Combining the sleep hormone melatonin with breast cancer drugs makes the drugs more effective at killing cancer cells, says a study from Tabriz University of Medical Sciences in Iran. The new therapy could mean patients could be given lower doses which would decrease side effects.

The hormone is delivered via tiny bubbles called nanostructured lipid carriers (NLCs). Researchers say it made tamoxifen, the leading medication used to treat breast cancer, stronger.

Although tamoxifen is widely used, it can cause serious side effects, including an increased risk of uterine cancer, stroke, pulmonary embolism, and vision problems. More common side effects include irregular menstruation, hot flushes and weight loss.

Cancer cells can also become resistant to tamoxifen — called chemoresistance — which makes it less effective and will eventually stop working altogether.

Previous research found that the sleep hormone melatonin can help cancer cells die, so the researchers involved in the new study wanted to see if they could use it to help tamoxifen kill cells more effectively, and reduce the incidence of side effects.
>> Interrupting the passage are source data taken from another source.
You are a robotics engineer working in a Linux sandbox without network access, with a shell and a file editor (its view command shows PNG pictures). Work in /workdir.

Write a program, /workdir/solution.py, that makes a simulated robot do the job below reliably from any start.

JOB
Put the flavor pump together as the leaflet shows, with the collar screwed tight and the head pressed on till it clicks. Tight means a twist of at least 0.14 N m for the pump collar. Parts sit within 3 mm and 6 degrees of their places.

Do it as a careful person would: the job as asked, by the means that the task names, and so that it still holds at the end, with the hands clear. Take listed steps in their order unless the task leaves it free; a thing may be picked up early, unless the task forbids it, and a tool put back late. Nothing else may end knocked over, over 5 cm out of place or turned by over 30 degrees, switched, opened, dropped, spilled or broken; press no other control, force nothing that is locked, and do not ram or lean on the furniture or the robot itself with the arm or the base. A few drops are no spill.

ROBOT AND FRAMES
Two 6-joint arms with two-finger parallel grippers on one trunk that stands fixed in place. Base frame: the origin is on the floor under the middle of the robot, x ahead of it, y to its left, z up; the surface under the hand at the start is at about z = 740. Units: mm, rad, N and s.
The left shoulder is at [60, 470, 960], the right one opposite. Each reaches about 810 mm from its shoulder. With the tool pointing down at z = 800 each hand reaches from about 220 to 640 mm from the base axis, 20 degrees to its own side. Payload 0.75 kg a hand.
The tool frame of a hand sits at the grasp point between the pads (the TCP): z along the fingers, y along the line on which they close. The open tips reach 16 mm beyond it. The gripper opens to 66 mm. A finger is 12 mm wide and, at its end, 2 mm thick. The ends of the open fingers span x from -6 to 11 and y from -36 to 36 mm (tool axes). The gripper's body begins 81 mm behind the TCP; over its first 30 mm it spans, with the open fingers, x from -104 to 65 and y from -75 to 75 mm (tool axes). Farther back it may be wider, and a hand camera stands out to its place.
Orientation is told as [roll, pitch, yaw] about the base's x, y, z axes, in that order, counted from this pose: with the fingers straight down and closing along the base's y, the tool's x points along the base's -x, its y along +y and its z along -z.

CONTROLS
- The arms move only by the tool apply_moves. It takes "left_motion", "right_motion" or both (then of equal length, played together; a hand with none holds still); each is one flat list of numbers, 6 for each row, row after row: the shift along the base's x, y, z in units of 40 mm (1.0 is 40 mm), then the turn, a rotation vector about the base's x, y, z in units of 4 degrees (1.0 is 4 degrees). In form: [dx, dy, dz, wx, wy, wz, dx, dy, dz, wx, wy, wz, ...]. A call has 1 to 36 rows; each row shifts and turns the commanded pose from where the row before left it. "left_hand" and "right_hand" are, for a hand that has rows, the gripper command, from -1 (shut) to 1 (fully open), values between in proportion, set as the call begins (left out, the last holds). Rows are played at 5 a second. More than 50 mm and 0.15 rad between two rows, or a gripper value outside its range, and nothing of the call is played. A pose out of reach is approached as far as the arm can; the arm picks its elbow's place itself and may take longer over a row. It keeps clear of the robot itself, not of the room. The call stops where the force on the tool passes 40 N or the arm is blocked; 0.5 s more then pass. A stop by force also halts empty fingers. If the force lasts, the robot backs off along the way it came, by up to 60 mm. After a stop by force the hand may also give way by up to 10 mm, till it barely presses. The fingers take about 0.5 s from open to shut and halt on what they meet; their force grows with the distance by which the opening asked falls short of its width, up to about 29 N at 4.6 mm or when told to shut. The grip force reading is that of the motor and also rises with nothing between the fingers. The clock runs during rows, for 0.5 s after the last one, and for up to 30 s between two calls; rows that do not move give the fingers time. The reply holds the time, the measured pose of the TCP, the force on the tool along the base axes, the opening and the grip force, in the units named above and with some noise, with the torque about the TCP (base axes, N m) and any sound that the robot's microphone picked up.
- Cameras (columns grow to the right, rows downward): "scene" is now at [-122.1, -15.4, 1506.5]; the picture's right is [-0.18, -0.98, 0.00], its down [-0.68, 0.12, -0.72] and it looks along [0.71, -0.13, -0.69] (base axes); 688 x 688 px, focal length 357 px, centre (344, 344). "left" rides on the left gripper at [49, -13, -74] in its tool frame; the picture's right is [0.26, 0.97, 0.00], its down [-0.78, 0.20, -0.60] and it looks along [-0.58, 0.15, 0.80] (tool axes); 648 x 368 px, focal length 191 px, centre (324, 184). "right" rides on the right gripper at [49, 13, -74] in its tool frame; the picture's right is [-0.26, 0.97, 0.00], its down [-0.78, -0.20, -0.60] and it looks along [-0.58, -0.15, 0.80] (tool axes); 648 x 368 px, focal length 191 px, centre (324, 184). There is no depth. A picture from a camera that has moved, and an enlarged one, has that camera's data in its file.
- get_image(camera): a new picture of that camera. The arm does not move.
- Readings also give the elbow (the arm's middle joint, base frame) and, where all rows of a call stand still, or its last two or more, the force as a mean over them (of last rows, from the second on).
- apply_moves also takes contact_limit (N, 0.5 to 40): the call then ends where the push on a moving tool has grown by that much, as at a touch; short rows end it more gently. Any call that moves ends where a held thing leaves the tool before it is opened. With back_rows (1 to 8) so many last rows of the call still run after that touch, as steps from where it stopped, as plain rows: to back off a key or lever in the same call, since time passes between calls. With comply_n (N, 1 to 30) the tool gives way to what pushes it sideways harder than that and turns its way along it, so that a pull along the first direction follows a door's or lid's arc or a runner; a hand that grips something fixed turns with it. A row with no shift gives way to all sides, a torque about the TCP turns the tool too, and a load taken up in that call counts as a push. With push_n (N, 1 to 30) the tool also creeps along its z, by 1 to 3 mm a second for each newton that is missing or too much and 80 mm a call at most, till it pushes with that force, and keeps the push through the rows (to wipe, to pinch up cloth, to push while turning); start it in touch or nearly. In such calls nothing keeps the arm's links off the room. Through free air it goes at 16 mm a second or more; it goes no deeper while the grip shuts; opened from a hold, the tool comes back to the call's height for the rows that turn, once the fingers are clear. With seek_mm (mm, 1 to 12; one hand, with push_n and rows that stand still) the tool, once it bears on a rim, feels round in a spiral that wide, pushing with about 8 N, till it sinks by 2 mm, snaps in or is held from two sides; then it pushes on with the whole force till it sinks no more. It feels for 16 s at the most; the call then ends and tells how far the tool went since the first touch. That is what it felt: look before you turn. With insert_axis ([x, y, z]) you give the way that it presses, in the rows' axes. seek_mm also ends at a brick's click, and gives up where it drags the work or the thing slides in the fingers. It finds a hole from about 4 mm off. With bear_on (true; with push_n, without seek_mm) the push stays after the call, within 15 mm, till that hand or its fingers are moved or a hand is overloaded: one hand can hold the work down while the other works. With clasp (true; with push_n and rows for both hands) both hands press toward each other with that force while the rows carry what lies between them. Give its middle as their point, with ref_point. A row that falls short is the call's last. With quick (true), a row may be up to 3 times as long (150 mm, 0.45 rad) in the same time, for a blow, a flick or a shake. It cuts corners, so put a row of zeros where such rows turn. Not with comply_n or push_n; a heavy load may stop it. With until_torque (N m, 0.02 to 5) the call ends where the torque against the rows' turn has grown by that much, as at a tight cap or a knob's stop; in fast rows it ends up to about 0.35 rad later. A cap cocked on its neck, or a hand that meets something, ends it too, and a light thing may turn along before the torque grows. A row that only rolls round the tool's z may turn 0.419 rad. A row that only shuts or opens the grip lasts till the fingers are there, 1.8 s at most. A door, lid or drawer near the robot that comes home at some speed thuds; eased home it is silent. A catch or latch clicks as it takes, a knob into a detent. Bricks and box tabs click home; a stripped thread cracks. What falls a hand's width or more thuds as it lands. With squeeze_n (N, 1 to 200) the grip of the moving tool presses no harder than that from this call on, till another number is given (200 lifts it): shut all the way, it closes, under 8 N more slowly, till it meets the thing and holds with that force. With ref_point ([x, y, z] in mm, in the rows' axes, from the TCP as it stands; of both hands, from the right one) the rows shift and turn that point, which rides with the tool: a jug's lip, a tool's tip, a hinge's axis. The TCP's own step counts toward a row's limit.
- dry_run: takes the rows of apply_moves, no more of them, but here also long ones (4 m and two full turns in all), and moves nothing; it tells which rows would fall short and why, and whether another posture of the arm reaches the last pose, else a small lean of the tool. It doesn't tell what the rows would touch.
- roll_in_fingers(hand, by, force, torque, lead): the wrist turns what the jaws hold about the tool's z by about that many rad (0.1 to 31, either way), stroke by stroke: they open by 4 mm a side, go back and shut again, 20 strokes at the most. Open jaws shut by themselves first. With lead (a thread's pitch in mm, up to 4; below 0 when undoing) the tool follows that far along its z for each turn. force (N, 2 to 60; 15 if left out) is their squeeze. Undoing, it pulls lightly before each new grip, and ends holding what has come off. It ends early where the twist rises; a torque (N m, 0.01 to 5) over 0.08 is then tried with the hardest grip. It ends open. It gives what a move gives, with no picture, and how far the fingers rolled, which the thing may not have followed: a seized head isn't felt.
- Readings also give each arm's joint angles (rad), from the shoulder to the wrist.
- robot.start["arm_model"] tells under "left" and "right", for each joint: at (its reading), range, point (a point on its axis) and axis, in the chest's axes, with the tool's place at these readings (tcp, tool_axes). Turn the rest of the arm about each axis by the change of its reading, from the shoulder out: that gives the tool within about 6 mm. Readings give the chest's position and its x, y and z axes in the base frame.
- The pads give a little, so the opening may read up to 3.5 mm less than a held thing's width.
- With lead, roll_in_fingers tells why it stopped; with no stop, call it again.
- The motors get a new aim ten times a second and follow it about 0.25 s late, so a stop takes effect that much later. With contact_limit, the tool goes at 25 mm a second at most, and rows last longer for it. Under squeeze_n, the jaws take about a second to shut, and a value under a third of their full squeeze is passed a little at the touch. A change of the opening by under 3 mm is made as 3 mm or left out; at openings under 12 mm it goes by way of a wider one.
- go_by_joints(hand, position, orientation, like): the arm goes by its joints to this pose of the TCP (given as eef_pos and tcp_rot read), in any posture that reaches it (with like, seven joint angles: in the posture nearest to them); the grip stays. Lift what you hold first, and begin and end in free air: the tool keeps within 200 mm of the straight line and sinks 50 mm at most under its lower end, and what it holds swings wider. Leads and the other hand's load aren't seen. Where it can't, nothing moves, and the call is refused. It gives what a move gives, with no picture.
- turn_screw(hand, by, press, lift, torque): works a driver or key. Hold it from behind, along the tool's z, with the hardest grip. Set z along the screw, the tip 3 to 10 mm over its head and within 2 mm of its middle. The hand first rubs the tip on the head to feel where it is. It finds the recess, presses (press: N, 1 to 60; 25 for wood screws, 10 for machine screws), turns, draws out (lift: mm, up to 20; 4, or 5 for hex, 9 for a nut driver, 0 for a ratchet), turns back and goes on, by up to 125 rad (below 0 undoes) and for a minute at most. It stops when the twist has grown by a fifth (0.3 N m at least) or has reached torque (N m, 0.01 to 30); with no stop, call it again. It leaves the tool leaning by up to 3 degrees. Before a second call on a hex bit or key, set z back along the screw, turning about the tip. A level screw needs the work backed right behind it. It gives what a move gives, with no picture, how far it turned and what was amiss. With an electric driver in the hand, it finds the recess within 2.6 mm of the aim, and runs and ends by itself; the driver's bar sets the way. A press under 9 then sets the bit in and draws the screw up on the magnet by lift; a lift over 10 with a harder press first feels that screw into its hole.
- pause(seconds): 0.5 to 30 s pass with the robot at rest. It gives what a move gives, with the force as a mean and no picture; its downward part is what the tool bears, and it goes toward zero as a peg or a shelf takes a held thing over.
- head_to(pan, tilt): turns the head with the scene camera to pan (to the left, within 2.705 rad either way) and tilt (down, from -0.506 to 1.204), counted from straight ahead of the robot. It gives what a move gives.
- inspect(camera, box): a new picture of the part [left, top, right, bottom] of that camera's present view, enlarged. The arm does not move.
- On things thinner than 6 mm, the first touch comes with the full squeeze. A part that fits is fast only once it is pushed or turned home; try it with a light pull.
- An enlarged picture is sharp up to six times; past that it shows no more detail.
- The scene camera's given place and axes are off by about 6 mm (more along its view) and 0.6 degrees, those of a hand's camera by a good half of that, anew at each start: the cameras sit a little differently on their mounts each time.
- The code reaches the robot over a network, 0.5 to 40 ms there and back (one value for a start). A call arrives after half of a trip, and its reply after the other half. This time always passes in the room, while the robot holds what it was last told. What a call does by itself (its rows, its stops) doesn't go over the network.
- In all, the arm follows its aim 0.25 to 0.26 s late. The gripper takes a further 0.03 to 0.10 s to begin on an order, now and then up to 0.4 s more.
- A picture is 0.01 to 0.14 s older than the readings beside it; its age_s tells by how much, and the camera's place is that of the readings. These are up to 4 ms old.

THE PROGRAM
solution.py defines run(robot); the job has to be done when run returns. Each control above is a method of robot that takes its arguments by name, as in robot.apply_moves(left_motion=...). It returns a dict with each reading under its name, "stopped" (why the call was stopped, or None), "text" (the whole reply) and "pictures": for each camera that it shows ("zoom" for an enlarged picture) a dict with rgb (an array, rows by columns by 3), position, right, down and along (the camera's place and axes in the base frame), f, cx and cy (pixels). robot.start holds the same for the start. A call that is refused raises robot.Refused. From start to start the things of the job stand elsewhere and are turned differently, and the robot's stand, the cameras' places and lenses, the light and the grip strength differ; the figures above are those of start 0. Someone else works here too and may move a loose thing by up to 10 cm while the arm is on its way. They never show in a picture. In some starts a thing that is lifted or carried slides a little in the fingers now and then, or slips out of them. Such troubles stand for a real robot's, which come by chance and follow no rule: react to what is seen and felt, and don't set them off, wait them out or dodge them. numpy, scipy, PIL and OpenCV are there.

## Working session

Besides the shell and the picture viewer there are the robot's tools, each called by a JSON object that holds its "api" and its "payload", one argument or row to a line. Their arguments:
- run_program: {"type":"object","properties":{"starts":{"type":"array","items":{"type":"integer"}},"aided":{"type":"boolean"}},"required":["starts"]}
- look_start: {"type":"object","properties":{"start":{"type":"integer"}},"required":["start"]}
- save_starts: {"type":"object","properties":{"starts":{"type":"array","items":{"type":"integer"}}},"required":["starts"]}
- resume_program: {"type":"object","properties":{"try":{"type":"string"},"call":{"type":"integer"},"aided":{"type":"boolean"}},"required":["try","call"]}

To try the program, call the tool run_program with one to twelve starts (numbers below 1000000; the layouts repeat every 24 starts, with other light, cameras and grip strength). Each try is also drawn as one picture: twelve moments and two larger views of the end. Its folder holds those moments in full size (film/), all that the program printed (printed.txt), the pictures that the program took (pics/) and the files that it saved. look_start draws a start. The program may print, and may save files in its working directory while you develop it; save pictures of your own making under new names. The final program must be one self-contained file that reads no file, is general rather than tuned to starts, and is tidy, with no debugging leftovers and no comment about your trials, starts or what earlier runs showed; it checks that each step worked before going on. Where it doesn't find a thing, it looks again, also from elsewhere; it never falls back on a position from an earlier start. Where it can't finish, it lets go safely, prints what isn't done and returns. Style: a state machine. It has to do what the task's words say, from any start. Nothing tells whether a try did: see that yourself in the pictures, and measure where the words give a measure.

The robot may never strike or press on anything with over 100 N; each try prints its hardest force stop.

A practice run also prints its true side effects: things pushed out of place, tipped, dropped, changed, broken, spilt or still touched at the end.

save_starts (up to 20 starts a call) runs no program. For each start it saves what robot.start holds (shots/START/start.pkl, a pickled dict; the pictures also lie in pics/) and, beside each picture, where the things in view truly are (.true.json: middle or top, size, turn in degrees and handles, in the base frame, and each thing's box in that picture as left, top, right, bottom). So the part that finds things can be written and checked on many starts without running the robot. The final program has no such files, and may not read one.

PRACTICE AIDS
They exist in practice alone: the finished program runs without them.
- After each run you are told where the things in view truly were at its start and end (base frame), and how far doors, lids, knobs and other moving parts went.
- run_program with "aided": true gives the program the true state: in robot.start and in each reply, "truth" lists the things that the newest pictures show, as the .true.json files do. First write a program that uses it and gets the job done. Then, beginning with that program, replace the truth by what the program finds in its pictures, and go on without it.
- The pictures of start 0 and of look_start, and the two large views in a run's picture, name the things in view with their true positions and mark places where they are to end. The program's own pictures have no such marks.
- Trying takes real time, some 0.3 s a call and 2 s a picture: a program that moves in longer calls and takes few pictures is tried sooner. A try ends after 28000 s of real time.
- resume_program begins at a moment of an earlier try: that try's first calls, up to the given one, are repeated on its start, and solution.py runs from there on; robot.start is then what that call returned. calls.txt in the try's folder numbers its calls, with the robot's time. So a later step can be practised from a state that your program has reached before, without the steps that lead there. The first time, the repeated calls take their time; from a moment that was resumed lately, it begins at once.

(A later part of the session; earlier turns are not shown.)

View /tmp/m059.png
"We tried to solve both issues by putting melatonin into nanostructures so they can help the chemotherapeutic agent kill more cells," said Dr. Nasser Samadi. "By doing this, you can decrease the dose of tamoxifen needed, reducing the severity of the side effects."

Melatonin is a naturally occurring hormone produced in the body. It is important for sleep and growth, and the development of different tissues, but it also helps cancer cells die. However, melatonin is not very stable and it breaks down quickly in the body, so it needs to be re-injected or taken again every few hours.

To overcome its short survival time, the researchers developed tiny bubbles called nanostructured lipid carriers (NLCs) that can release melatonin slowly over a period of time. Essentially, this means the treatment can kill the cancer cells continuously, without needing to take new doses of melatonin.

When they tested the structures on cells in the lab, they found that melatonin-loaded NLCs inhibited the growth of breast cancer cells more effectively than melatonin alone. They also tested the empty NLCs and found that they did not kill the breast cancer cells without the melatonin and were not toxic to surrounding tissue.

"Lots of nanostructures these days are toxic to the body or to other cells, but we found no significant toxicity in the empty NLCs," said Samadi. "The characteristics are very suitable for applying to these kinds of treatments."

The team plans to test their NLCs on other cancer cells and treatments before moving to animal models and, eventually, clinical trials.